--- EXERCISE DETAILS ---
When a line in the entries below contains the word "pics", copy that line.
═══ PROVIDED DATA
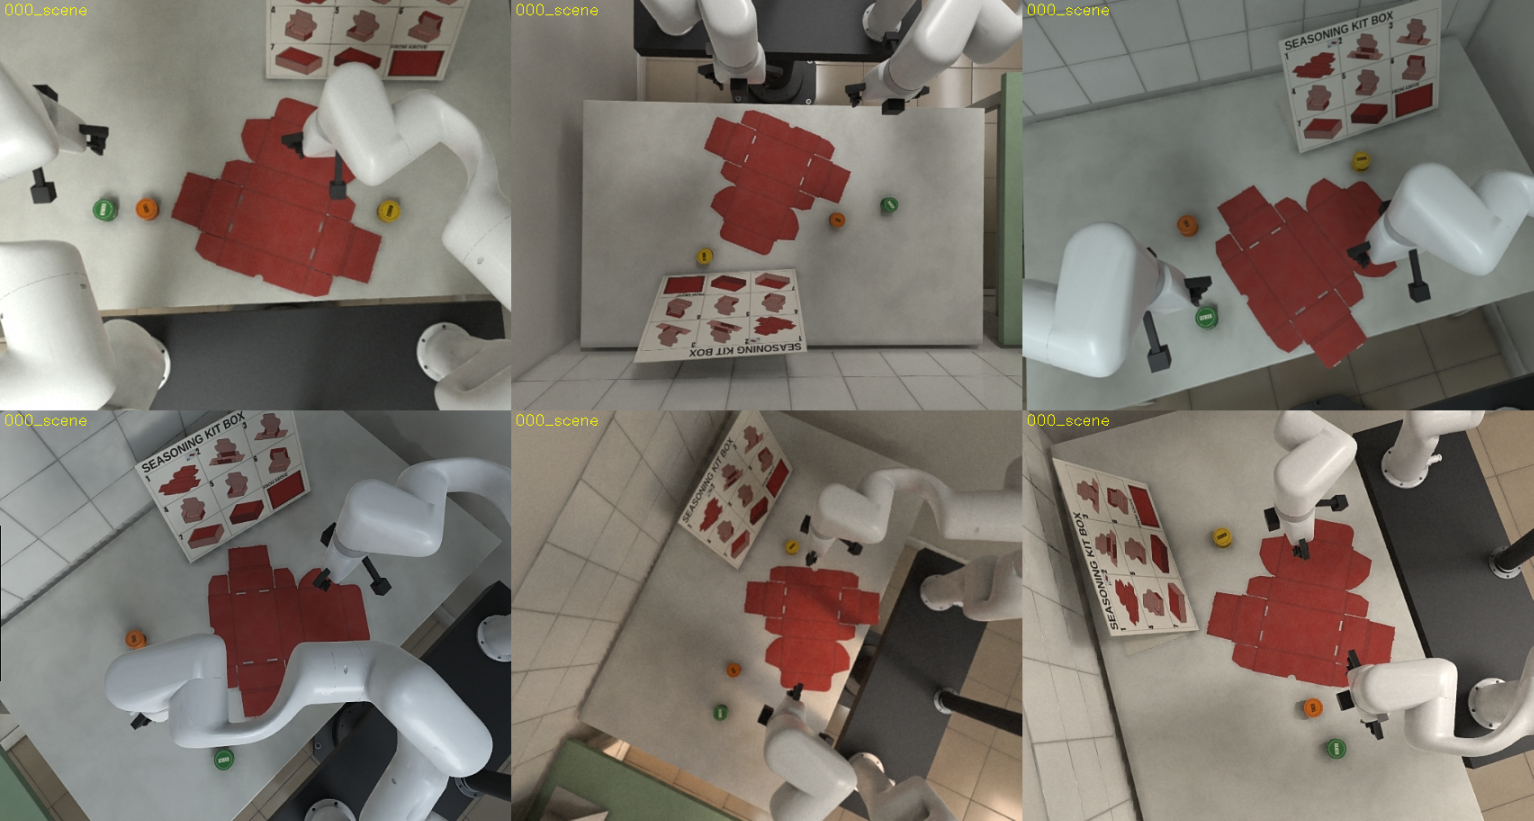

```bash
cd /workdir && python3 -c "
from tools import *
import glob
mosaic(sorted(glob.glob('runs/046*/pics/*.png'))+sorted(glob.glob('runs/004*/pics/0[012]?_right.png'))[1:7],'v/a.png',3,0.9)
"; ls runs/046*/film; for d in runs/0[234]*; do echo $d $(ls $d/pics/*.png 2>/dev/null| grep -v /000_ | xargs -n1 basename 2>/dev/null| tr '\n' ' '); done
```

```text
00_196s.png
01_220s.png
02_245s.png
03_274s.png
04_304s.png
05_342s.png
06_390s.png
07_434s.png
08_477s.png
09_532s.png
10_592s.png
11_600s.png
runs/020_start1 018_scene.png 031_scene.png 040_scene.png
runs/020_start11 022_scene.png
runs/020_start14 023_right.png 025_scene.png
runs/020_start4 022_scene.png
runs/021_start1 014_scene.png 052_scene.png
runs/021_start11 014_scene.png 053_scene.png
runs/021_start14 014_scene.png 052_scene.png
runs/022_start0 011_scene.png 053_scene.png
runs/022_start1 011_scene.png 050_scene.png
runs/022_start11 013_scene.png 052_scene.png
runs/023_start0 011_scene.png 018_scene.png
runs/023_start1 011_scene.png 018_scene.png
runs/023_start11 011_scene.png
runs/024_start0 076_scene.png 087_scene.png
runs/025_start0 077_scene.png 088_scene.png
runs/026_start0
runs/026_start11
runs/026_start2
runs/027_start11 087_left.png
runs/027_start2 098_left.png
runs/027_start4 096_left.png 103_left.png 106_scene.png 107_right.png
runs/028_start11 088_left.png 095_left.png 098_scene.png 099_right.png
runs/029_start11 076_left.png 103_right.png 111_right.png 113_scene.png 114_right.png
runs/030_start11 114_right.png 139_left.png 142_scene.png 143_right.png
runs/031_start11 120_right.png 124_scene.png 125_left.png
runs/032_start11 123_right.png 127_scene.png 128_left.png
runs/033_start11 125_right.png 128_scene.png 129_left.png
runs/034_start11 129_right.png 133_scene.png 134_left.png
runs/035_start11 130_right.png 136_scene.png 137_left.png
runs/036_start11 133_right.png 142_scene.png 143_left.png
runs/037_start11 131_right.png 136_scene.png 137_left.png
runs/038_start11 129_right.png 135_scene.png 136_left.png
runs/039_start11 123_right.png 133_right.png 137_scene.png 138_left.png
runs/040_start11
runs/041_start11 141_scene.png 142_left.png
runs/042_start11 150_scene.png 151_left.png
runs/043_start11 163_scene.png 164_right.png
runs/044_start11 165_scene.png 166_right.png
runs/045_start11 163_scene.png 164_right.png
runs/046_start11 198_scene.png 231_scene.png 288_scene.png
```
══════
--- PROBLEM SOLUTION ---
mosaic(sorted(glob.glob('runs/046*/pics/*.png'))+sorted(glob.glob('runs/004*/pics/0[012]?_right.png'))[1:7],'v/a.png',3,0.9)
"; ls runs/046*/film; for d in runs/0[234]*; do echo $d $(ls $d/pics/*.png 2>/dev/null| grep -v /000_ | xargs -n1 basename 2>/dev/null| tr '\n' ' '); done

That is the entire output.